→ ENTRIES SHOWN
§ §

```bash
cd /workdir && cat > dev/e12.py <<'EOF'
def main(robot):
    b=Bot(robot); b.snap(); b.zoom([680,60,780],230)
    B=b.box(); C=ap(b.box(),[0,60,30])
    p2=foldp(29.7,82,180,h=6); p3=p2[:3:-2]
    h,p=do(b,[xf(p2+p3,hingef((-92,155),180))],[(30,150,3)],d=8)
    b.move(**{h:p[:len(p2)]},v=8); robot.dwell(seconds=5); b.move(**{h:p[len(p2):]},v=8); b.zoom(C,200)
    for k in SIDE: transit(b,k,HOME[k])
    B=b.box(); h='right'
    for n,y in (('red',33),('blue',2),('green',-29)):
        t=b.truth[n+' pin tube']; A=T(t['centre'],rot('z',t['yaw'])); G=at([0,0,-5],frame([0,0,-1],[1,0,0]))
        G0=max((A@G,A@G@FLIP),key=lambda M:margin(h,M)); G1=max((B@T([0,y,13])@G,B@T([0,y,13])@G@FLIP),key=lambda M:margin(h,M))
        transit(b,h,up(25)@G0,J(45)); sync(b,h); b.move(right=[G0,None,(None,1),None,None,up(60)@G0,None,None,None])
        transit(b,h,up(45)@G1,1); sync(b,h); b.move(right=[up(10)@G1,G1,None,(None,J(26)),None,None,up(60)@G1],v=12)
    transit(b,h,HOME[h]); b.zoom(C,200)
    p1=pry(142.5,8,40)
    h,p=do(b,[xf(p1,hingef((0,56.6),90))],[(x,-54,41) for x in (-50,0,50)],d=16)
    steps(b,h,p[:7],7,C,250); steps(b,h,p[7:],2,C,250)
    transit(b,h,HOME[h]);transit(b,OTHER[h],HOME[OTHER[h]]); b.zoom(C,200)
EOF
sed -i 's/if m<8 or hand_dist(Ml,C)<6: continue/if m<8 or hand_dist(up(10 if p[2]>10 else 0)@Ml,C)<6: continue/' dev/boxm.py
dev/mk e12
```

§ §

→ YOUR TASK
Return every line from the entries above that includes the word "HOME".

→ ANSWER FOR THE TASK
    for k in SIDE: transit(b,k,HOME[k])
    transit(b,h,HOME[h]); b.zoom(C,200)
    transit(b,h,HOME[h]);transit(b,OTHER[h],HOME[OTHER[h]]); b.zoom(C,200)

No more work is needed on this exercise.